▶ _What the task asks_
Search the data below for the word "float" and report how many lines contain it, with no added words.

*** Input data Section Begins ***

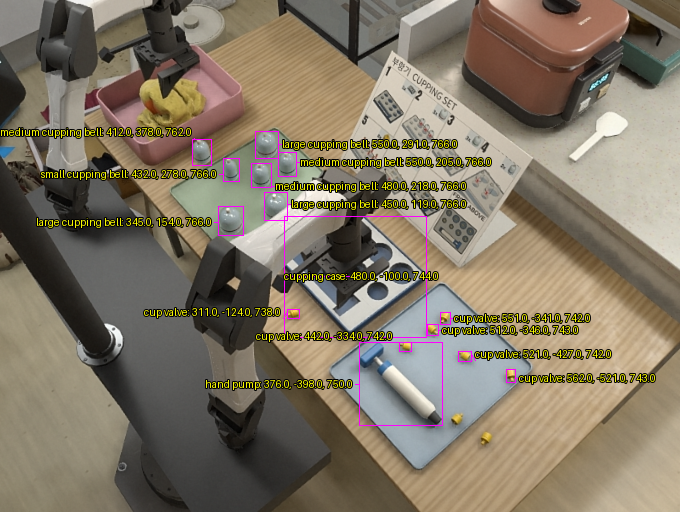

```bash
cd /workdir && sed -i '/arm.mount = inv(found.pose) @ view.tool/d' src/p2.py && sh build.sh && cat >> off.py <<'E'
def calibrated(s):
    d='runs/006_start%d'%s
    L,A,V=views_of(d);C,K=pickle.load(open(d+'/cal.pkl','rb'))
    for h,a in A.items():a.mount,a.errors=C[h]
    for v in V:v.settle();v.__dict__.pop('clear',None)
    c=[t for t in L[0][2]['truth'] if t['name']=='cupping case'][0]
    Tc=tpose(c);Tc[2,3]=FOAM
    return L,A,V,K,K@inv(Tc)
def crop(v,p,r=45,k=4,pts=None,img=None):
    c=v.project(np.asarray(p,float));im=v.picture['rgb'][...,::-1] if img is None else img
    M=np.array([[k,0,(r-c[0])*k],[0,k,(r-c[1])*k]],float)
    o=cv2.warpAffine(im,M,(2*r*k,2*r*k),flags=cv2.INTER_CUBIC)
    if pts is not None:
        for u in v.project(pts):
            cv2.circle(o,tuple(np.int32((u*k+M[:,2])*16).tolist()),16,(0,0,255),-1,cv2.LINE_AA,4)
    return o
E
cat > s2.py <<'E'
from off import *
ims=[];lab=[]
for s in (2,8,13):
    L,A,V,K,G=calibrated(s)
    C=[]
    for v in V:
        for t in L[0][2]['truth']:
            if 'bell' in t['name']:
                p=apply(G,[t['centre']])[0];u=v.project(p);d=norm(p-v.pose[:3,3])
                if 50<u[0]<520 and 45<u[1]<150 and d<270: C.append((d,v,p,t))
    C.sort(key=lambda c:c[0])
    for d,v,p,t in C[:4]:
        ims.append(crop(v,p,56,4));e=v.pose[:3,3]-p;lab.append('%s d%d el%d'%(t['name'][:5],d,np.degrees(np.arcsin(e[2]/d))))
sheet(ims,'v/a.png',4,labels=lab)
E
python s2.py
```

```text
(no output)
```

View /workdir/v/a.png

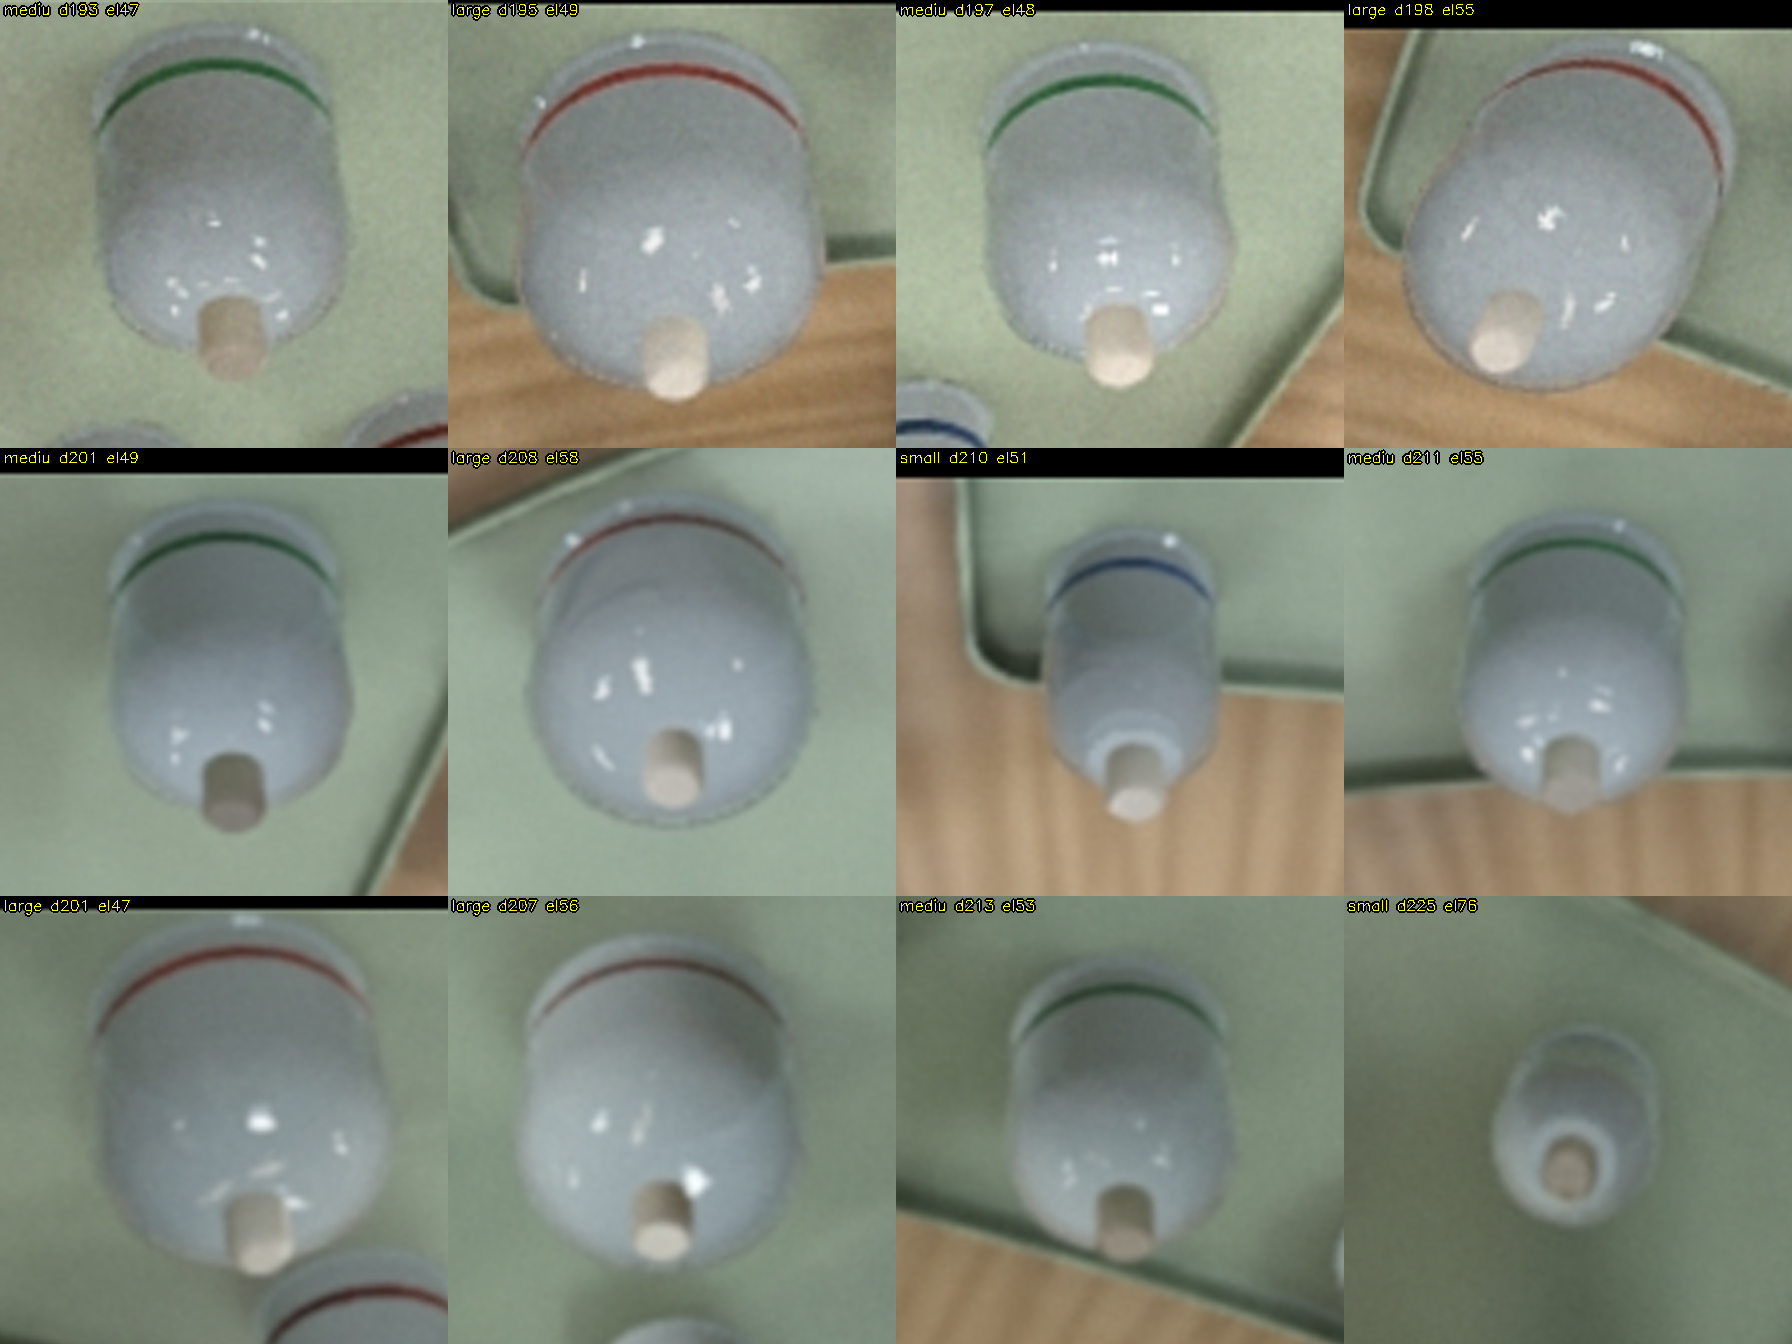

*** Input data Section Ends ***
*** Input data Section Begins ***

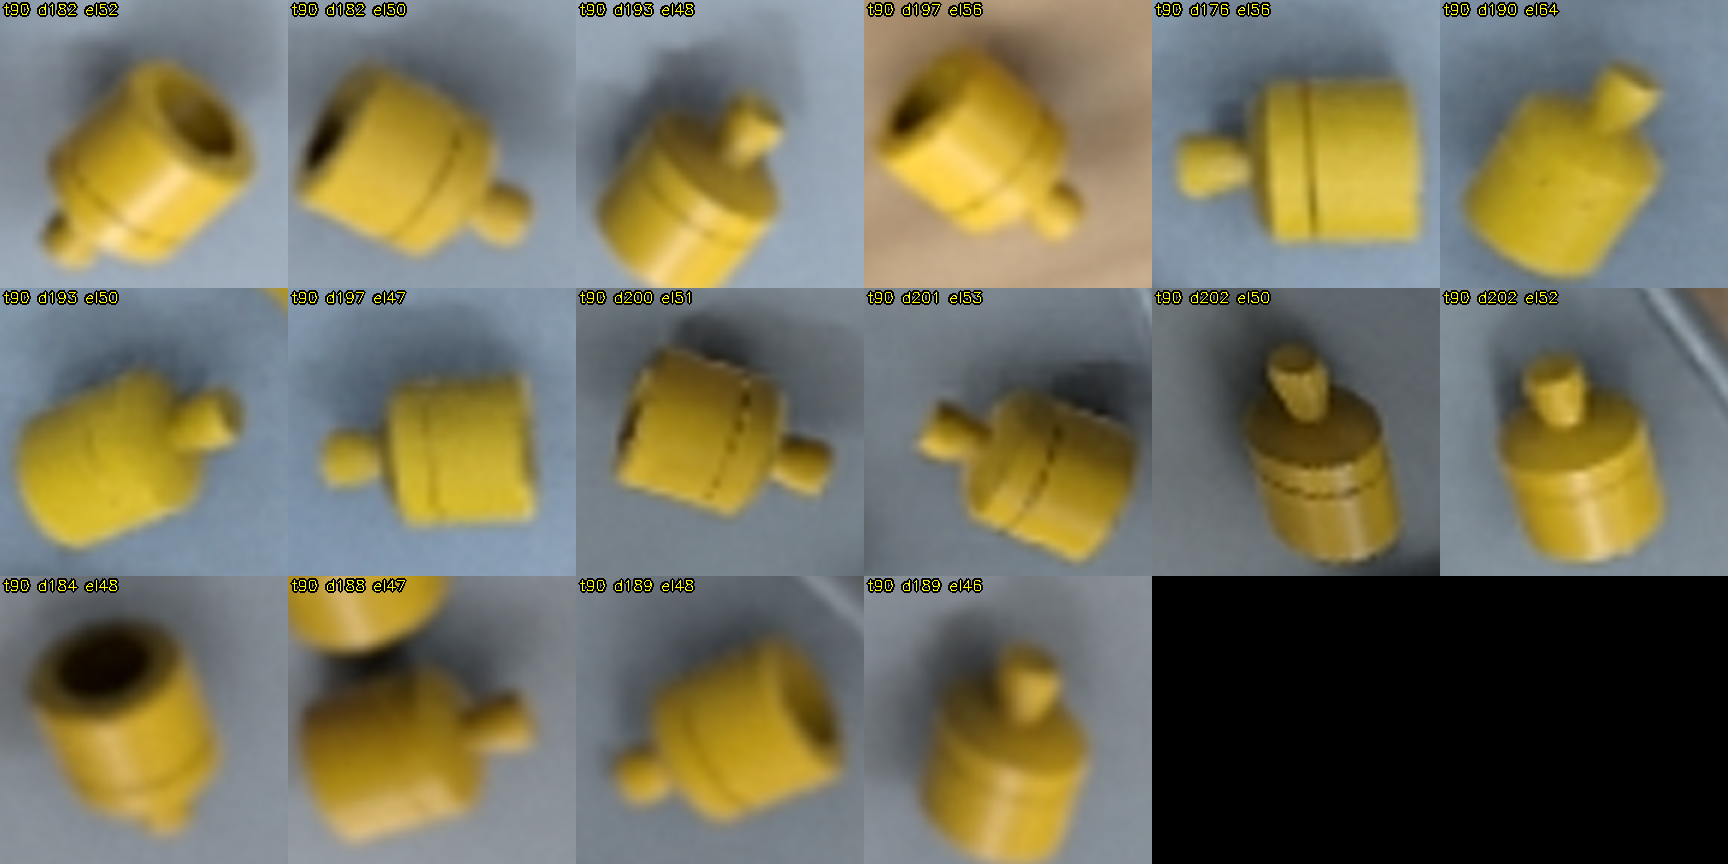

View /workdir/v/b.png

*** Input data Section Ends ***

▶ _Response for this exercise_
2